Meet Professor Jessica Carey (Literary and Cultural Studies)

Photo: Jessica Carey

Photo: Jessica Carey

Jessica is thrilled to be making her home at Sheridan after several years of being an itinerant teacher and scholar in English and Cultural Studies. Since receiving her doctorate from McMaster University in 2011, her career has included a two-year term teaching in the Cultural Studies Program at UBC Okanagan, a postdoctoral fellowship in environmental studies at the University of Northern British Columbia, and short-term teaching appointments at Guelph and Laurier. During this time, she has also enjoyed singular experiences such as being invited to give a guest lecture on Temple Grandin’s animal-oriented rhetoric to a humanities seminar at UC Davis in Spring 2015, and presenting her work analyzing Paul McCartney’s public vegetarian persona at the Minding Animals conference in Utrecht in 2012. Jessica’s research focuses primarily on food cultures and contemporary discourses of human-animal relationships, but her teaching focus remains on inspiring students to develop and nurture their communicative potential and their love of the humanities.

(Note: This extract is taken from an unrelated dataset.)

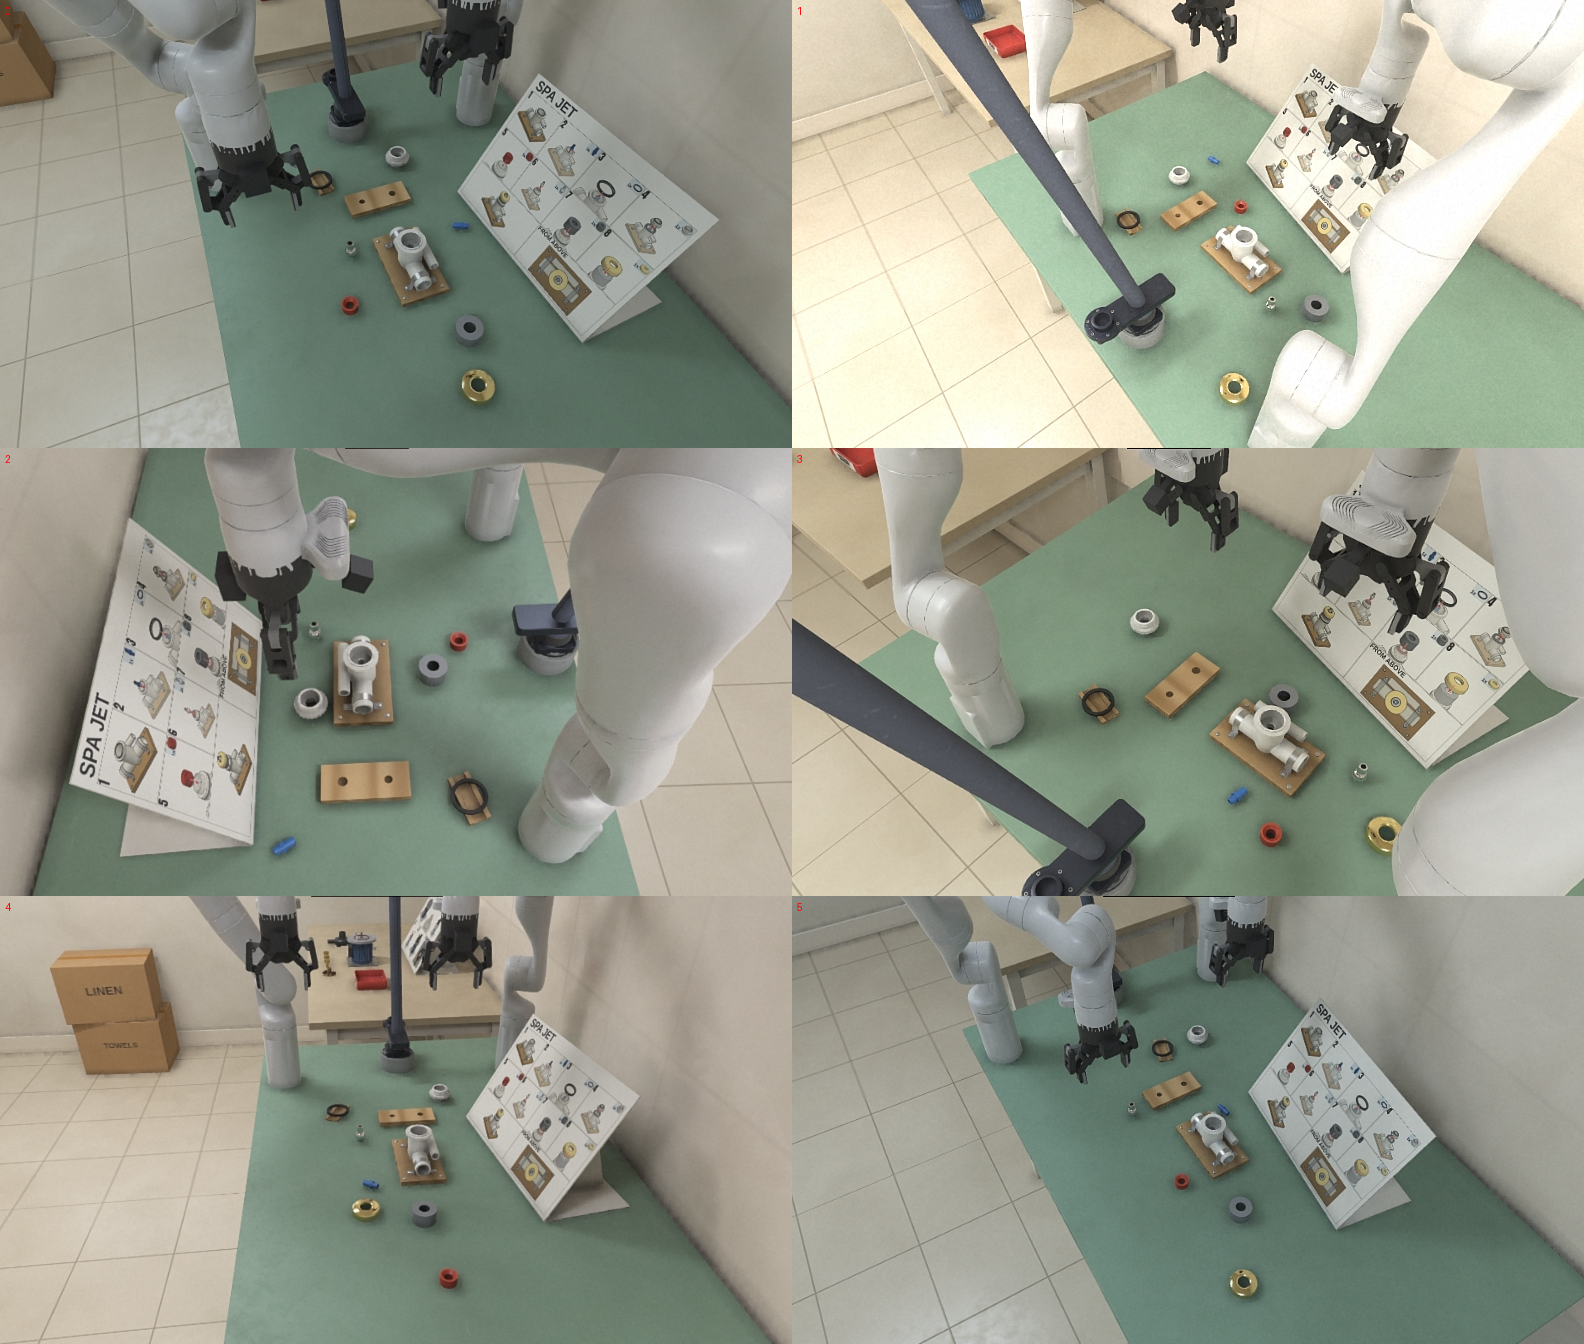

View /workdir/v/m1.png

Jessica loves to cook, and has moved the same blender across the country three times. The blender’s used to it, but her ever-growing cookbook collection has put its foot down and is extra happy that no cross-country moves are on the horizon.

Jessica Carey answers Alchemy’s Proust Questionnaire:

Favourite virtue: Attentiveness.

Most overrated virtue: Endless energy (though maybe I’m just envious).

My favourite qualities in a student: Curiosity, worry (I relate to students who worry), and humour.

My favourite qualities in a teacher: The ability to tell a good story, a wide range of interests, and empathy.

My idea of perfect happiness: Moving into a little house that would accommodate a drum set, and turning it into a cheery little enclave of sunshine and plants and good food.

My favourite word: Egregious.

The word/phrase/expression I overuse in the classroom: It’s actually a gesture — a butterfly/hinge-like motion I do with my hands that usually means “intersection.”

If I weren’t a teacher I’d be: A drummer/singer. Not either/or — both together, like Karen Carpenter, or Phil Collins.

The talent or skill I wish I had: Growing vegetables.

My favourite food/meal and drink: Prosecco and French fries. Or, a well-constructed sandwich, olives, and a cup of coffee.

My guilty TV/film/gaming pleasure: All kinds of celebrity gossip—since I’m a Cultural Studies prof, I like to say it’s for work.